Cohen’s treatment of Russia, Iran, and North Korea is short but nuanced. In the end, he recommends four measures for dealing with them: deterrence; the reassurance of allies, especially in Europe; improving our capabilities against sub-conventional conflict; and finally, inextremis, building capabilities to disarm Iran or North Korea preemptively, “if they ever seem likely to make use of their nuclear weapons.”
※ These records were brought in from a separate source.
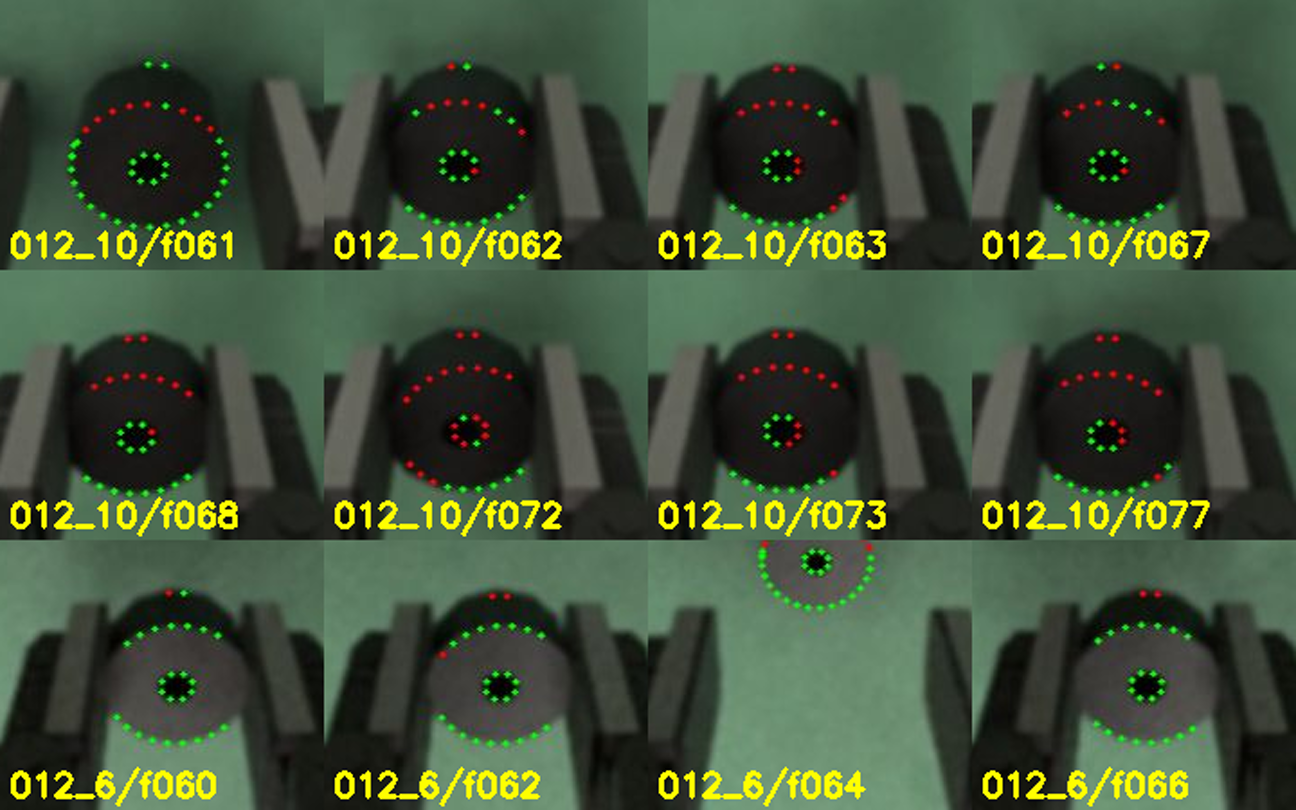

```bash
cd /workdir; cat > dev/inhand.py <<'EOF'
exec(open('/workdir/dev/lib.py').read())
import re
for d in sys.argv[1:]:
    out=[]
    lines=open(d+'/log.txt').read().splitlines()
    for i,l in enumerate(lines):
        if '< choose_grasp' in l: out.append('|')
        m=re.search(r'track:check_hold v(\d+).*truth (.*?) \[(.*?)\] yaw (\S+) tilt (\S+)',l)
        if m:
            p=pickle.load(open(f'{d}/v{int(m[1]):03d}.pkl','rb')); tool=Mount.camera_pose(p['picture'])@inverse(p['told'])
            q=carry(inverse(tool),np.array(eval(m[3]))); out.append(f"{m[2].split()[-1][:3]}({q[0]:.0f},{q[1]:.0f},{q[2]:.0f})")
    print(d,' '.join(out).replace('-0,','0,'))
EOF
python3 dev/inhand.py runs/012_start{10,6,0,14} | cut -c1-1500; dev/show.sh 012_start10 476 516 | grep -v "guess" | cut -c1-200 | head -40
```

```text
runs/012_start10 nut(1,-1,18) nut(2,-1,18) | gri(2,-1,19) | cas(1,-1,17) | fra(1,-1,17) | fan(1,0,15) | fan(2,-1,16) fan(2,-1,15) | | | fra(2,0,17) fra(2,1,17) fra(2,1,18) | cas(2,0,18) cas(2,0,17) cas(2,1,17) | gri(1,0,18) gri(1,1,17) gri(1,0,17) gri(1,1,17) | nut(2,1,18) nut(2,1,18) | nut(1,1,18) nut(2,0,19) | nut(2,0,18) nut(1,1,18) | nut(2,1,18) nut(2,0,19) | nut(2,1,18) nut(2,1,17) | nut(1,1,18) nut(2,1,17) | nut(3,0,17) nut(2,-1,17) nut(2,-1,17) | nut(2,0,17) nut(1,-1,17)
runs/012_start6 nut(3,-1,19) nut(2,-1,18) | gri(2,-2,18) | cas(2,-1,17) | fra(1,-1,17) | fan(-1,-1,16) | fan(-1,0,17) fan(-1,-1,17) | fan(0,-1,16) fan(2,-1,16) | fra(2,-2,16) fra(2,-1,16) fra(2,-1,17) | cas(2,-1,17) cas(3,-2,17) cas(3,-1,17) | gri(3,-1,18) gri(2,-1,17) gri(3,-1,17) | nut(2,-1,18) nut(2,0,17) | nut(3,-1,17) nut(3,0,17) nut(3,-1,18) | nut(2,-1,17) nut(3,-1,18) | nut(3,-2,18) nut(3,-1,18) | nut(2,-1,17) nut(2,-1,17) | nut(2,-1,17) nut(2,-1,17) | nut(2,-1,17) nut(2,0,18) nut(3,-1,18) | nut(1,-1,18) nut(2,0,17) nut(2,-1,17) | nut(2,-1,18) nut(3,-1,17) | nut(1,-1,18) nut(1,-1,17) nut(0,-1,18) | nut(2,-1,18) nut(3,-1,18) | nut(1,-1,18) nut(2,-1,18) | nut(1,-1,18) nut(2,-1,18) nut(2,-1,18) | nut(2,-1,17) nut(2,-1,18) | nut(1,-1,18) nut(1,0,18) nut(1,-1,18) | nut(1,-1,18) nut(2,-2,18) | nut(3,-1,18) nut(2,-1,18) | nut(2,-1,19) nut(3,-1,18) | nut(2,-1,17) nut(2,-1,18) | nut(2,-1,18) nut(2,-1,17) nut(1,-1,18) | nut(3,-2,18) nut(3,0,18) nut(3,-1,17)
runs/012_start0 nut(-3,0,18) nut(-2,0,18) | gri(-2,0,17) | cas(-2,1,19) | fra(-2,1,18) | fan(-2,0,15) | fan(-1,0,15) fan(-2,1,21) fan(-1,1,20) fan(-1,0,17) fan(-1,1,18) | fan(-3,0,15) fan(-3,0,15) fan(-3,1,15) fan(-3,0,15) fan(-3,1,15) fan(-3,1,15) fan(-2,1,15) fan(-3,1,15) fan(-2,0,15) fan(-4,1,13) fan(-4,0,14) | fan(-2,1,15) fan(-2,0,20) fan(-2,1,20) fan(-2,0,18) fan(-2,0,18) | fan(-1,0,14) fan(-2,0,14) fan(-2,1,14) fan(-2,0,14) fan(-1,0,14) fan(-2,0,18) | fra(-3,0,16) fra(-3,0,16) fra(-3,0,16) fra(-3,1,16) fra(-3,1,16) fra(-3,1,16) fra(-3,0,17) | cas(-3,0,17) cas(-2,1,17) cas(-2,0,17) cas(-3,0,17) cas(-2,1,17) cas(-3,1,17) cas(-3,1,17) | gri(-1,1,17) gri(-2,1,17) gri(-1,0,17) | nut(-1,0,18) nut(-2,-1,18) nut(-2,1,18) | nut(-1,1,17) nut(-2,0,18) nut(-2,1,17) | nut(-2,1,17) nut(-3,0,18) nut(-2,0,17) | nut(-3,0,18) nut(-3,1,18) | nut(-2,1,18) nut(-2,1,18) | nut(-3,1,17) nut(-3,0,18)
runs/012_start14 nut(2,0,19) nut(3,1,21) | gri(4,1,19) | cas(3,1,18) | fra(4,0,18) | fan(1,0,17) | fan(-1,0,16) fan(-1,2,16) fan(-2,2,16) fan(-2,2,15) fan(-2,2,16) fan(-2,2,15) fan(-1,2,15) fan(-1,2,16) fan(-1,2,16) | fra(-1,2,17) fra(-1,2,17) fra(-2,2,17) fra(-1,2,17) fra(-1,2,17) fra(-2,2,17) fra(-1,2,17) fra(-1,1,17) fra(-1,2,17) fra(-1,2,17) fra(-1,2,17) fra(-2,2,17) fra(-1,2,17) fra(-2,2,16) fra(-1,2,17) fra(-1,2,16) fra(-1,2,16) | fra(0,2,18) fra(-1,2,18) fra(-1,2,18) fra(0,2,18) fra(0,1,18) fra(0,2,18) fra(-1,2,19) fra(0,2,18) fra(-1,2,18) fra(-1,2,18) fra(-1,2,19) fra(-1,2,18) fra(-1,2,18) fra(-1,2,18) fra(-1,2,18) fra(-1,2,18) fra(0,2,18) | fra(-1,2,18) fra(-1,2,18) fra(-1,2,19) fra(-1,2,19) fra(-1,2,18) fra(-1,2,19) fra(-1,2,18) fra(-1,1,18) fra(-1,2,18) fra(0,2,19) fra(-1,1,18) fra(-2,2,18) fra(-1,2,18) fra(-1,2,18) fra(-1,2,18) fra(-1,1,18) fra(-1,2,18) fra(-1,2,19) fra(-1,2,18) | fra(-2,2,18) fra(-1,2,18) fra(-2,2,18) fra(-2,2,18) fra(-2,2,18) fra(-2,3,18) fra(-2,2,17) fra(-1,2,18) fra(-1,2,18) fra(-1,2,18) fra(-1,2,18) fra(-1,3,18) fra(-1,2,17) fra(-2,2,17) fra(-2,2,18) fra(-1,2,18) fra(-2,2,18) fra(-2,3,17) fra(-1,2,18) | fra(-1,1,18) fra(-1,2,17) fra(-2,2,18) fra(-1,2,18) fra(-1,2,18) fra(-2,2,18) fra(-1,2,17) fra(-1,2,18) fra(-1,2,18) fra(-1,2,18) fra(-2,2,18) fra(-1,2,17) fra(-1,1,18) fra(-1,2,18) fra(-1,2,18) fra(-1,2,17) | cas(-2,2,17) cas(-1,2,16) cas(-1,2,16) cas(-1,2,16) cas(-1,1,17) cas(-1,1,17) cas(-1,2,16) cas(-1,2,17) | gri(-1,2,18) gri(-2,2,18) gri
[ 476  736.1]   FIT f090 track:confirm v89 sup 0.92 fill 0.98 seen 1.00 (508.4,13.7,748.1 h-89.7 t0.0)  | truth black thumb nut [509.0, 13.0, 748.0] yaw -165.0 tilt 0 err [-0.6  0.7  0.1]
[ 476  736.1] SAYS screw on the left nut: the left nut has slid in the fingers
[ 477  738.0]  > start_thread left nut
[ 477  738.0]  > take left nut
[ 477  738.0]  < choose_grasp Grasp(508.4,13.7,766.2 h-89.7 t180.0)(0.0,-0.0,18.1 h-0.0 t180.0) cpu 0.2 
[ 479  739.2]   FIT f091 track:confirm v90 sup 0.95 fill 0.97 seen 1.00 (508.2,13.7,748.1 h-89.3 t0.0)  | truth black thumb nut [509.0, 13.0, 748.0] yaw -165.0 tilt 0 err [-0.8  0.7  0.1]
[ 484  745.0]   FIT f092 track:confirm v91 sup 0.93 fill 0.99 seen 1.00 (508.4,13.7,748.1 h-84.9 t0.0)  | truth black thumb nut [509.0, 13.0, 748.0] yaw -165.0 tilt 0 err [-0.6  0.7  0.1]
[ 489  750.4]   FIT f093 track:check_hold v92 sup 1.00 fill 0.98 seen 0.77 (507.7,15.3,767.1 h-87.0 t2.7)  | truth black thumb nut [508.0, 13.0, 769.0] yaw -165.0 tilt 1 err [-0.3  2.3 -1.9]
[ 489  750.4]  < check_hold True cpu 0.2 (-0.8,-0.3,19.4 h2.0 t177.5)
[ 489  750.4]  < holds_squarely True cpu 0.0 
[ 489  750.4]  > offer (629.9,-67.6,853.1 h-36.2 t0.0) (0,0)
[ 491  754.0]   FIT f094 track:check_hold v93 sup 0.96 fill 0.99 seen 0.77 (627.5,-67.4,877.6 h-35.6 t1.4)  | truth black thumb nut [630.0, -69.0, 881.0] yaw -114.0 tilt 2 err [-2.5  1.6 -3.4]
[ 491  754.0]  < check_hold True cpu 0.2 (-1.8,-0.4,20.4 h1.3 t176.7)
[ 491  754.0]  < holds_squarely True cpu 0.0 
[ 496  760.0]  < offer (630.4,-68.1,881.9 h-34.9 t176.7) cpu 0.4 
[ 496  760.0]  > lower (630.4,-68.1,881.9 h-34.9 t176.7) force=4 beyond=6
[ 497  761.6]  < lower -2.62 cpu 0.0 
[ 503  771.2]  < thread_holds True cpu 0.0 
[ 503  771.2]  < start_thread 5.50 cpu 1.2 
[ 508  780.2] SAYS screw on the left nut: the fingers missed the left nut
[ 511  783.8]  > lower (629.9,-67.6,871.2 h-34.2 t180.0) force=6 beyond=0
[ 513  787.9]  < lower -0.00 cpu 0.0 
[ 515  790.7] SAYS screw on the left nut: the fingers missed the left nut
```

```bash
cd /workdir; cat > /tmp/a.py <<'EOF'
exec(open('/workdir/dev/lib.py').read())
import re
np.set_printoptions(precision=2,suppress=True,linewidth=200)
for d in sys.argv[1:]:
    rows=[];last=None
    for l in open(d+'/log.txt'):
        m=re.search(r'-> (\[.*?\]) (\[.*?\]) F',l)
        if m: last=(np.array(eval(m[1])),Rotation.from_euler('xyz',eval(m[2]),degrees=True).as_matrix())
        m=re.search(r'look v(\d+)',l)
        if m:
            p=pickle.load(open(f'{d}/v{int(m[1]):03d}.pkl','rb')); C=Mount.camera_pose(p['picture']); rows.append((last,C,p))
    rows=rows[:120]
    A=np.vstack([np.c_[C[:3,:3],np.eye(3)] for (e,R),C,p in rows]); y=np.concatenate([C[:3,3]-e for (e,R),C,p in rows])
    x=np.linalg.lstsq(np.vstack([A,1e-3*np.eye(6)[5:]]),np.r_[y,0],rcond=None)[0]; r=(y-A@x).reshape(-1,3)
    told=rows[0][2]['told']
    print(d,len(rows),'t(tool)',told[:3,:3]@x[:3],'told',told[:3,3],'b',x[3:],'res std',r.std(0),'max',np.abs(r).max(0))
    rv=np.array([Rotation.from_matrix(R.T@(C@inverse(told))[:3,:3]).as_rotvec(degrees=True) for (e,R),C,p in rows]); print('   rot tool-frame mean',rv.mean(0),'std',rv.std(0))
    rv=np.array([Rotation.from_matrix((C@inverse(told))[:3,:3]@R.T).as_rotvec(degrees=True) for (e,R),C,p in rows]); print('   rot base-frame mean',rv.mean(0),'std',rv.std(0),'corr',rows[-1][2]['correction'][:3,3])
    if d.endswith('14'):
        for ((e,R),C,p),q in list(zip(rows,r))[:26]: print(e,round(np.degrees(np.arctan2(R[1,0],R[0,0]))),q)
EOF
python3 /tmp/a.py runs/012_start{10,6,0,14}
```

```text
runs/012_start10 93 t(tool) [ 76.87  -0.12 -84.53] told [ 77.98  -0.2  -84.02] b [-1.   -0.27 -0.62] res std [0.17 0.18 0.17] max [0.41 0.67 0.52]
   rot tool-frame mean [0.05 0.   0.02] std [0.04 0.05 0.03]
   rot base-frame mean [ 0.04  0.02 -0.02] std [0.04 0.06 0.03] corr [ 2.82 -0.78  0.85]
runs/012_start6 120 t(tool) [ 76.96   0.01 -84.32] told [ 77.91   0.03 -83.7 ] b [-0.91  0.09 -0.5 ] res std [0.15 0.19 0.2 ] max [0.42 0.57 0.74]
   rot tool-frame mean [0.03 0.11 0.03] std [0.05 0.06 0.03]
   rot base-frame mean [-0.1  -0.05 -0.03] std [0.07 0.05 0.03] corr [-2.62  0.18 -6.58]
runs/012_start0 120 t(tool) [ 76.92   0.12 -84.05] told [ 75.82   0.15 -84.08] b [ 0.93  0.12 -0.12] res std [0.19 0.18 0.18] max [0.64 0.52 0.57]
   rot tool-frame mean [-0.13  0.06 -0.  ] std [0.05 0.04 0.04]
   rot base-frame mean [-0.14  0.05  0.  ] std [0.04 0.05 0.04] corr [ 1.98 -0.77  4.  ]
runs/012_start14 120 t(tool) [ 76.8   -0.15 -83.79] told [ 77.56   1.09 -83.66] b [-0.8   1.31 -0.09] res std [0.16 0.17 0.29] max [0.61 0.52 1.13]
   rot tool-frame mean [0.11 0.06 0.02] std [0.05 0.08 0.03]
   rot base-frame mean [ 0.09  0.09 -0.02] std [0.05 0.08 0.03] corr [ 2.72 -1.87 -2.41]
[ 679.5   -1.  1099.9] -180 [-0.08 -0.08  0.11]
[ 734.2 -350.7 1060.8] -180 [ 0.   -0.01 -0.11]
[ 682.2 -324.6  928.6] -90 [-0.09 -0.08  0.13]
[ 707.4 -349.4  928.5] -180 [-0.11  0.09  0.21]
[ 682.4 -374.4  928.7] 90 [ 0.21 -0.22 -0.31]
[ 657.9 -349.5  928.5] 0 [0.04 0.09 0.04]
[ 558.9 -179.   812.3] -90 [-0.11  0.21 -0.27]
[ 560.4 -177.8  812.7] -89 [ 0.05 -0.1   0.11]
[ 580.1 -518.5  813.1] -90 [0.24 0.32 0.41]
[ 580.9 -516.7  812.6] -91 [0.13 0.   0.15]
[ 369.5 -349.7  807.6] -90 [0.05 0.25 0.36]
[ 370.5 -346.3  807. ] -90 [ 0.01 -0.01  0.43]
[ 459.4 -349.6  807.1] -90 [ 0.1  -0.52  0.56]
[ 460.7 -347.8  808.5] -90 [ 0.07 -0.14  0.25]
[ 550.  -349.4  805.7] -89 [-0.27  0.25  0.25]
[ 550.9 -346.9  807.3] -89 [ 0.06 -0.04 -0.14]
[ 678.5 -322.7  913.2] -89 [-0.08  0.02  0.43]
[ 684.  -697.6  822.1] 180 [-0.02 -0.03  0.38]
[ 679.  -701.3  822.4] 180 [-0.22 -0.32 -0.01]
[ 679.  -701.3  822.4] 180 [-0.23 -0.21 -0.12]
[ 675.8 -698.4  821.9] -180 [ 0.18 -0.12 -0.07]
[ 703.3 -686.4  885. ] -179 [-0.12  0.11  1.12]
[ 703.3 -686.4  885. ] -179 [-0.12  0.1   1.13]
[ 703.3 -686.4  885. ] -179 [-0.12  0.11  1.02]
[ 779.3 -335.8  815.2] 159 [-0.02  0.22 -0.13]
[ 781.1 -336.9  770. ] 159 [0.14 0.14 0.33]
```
The Big Stick concludes with Cohen’s recommendations on how and when to use force. He carefully reminds us of the role of “accident, contingency, and randomness that pervade human affairs” and make war the province of chance. He finds the Weinberger doctrine wanting. Cohen abjures detailed grand strategies in favor of conceptual white papers and recommends some basic principles. In his terms, they are: understand your war for what it is, not what you wish it to be; plans are important but being able to adapt is more important; prefer to go short, but prepare to go long [duration]; engage in today’s fight, but prepare for tomorrow’s challenge; adroit strategy matters [but] perseverance matters more; and a president can launch a war [but] to win it, he or she must sustain congressional and popular support. While these bits of wisdom are simple, they are also profound, and backed up by dozens of more concrete recommendations in this work.
The readers of this book—expert and novice alike—will find it nicely written, carefully thought out, and forcefully argued. It will spur lots of criticism, especially from the neorealists who will not hold back their fire. The Big Stick is both an enduring principle and a superb book, one that will inspire imitators and critics alike. PRISM
Notes
1 For example, Ben Barry, Harsh Lessons: Iraq, Afghanistan, and the Changing Character of War (London: Routledge for IISS, 2017), 75–84. See also: Richard Hooker and Joseph Collins, eds., Lessons Encountered: Learning from the Long War (Washington, DC: National Defense University, 2015), 71–4.
2 Eliot A. Cohen and John Gooch, Military Misfortunes: the Anatomy of Failure in War (New York: Free Press, 1990, reissued 2006).